Nanomedicine, Volume IIA: Biocompatibility

© 2003 Robert A. Freitas Jr. All Rights Reserved.

Robert A. Freitas Jr., Nanomedicine, Volume IIA: Biocompatibility, Landes Bioscience, Georgetown, TX, 2003


 

15.2.2.1 Nonadhesive Nanorobot Surfaces

The non-specific adsorption of blood proteins on nanorobot surfaces could lead to clinical difficulties such as thrombosis and unwanted protein-mediated recognition interactions such as cell-nanorobot and nanorobot-nanorobot adhesion (aggregation). Such interactions could not only result in injury to the patient but also inactivation of the nanorobots with a subsequent failure of the nanomedical mission. With many hundreds of plasma proteins (the predominant plasma protein is albumin) to choose from, unmodified implanted devices may quickly adsorb a monolayer containing many proteins in a distribution of conformational and orientational states. Early-arriving proteins may be partially or wholly displaced by later-arriving proteins that have a greater affinity for the particular surface, a phenomenon widely known as the Vroman effect [950, 1442]. A variety of local and systemic cellular processes may be triggered depending upon which proteins are adsorbed to the surface (e.g., as opsonins) and their biological activity. This depends, in turn, upon whether specific active peptide sequences in specific proteins are accessible to arriving cells such as neutrophils and macrophages. The ultimate reaction to the implant would be dictated by the complex competition among simultaneous parallel reactions, producing a relatively stochastic or chaotic outcome – the very opposite of an engineered process [342].*


* M. Sprintz notes that the binding of plasma proteins has relevance to the displacement of other highly protein-bound drugs, such as phenytoin (Dilantin), barbiturates, propranolol, and benzodiazepines. If nanorobots have a higher affinity for protein binding sites than certain drugs used in concert with the nanorobots during a nanomedical treatment, then those drugs could be displaced, consequently increasing the number of biologically active drug molecules and increasing the risk of toxic drug levels [5489]. S. Flitman points out that newer anticonvulsants are less protein-bound, for this reason.

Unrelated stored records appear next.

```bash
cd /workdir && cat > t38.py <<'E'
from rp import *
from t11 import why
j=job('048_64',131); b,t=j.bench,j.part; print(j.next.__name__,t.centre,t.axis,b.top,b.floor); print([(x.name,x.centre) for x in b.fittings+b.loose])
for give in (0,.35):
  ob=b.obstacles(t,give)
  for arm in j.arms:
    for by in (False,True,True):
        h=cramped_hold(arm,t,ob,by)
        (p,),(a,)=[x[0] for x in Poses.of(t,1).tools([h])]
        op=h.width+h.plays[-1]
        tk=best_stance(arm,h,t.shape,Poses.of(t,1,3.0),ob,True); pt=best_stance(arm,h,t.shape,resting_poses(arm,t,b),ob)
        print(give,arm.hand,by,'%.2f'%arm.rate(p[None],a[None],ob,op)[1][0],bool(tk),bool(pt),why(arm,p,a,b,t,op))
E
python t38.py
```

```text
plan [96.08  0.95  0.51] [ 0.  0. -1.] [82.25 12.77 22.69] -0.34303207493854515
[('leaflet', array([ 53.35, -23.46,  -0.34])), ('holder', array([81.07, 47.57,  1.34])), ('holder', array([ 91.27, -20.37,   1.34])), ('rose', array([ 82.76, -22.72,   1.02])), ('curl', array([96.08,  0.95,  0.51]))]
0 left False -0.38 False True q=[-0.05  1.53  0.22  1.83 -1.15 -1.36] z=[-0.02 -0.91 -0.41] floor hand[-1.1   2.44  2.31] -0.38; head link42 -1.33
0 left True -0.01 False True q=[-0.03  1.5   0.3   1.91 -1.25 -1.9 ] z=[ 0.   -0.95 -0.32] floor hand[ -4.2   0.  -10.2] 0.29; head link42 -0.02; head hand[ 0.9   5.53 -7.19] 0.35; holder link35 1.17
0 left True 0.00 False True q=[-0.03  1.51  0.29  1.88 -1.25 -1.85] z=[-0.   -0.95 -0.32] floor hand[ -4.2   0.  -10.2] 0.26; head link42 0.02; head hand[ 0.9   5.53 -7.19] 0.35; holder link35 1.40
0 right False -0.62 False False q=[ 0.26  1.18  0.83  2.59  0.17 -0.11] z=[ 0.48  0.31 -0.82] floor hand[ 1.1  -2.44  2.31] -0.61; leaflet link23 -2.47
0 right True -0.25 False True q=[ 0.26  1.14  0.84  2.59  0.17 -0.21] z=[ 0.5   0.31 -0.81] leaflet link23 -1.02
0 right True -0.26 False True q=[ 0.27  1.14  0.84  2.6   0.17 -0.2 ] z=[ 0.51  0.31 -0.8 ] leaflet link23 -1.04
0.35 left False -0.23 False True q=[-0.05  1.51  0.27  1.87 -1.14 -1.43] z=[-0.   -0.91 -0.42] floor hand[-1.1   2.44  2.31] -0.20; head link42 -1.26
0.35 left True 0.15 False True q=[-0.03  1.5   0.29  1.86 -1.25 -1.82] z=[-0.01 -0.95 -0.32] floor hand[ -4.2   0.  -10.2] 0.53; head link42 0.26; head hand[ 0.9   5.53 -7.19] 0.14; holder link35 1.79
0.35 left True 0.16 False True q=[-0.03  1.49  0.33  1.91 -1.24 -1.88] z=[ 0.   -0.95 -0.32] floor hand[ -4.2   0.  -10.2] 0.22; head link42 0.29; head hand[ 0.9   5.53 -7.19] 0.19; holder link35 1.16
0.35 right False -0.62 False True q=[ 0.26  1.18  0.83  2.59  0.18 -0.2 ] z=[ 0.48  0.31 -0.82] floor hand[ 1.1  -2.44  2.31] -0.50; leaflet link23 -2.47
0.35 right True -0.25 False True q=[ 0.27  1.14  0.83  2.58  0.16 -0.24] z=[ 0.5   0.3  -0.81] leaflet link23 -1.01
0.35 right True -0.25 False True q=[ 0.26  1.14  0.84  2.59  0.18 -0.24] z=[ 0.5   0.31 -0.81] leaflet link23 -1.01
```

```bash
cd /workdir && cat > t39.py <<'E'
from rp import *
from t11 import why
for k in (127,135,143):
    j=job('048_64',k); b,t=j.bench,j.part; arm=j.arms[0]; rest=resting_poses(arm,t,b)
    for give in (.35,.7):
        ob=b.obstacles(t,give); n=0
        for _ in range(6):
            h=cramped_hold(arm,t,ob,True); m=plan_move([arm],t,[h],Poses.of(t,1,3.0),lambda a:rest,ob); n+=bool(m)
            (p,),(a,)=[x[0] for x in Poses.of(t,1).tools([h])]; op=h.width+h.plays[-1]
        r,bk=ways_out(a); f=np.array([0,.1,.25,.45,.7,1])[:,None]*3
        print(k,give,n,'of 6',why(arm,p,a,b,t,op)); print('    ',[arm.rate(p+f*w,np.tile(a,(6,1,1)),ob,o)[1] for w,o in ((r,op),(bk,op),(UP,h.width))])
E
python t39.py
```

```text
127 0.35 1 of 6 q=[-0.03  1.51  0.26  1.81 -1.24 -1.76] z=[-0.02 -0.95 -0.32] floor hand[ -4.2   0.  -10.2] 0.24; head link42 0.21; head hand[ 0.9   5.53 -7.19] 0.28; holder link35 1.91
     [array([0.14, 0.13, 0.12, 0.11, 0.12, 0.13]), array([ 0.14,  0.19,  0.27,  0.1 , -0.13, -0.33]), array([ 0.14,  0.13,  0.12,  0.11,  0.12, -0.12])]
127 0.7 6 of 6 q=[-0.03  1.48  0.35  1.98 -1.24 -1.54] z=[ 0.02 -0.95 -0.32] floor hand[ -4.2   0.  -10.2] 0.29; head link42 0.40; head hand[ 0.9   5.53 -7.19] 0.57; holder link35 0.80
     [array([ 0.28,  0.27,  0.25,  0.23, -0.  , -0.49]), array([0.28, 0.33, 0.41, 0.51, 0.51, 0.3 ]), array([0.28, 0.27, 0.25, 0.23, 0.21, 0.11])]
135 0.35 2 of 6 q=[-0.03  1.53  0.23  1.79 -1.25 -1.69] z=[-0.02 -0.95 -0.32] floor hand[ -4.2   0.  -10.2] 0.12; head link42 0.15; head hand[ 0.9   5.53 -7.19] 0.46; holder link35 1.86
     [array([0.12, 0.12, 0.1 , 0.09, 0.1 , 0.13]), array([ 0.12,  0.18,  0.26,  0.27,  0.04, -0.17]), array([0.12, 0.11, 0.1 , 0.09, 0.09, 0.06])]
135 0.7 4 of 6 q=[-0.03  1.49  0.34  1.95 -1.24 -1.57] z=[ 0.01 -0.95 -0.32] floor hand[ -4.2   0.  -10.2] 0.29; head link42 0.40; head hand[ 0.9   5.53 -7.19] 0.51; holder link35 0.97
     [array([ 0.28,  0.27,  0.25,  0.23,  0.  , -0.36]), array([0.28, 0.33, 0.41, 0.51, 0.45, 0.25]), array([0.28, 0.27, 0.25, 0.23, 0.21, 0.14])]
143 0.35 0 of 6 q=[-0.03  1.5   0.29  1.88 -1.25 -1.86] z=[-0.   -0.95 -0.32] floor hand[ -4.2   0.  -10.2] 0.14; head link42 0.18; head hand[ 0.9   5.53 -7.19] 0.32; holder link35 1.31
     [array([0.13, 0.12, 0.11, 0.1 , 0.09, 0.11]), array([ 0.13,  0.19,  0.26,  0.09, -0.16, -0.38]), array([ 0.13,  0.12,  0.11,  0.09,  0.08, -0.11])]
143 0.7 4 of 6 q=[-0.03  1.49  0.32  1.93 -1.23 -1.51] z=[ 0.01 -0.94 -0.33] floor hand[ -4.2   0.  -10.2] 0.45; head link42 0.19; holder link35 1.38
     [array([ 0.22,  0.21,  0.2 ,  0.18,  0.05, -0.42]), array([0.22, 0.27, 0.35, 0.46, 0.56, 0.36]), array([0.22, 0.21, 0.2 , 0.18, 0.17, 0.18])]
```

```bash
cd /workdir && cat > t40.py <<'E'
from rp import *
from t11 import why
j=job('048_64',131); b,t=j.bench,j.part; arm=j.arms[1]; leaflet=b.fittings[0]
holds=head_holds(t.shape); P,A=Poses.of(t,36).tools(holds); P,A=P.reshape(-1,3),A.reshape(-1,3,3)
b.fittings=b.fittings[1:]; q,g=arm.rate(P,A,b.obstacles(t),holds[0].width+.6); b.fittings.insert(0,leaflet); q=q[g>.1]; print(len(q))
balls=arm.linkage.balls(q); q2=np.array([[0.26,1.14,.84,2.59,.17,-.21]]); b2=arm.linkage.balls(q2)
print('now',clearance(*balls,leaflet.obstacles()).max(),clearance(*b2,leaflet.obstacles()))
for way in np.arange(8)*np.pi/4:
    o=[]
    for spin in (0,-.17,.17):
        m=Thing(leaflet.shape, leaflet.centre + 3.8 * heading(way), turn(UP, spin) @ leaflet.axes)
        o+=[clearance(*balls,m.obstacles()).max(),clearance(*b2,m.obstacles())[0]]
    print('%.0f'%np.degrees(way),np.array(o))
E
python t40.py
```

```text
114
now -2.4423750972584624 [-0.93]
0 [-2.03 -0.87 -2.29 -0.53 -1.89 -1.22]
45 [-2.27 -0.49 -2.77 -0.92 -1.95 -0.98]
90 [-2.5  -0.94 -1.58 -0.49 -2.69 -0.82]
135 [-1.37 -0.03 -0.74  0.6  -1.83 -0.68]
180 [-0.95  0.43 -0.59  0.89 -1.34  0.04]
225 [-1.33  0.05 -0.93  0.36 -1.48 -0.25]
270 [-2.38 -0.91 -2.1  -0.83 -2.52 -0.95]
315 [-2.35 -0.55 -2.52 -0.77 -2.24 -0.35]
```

Fewster et al [474] point out that in some situations it is vital for an implant to resist cell attachment, as for instance within the cardiovascular system if an artificial blood vessel is to resist thrombosis. In the case of large implants, Fewster writes, “there may be a ‘race for the surface’, with the body’s own tissues moving to wall off an implant before bacteria and other microorganisms can become adherent and secrete a glycocalyx of slime in which they may flourish and resist all attempts of the body’s immune defenses to ingest or destroy them.” [474]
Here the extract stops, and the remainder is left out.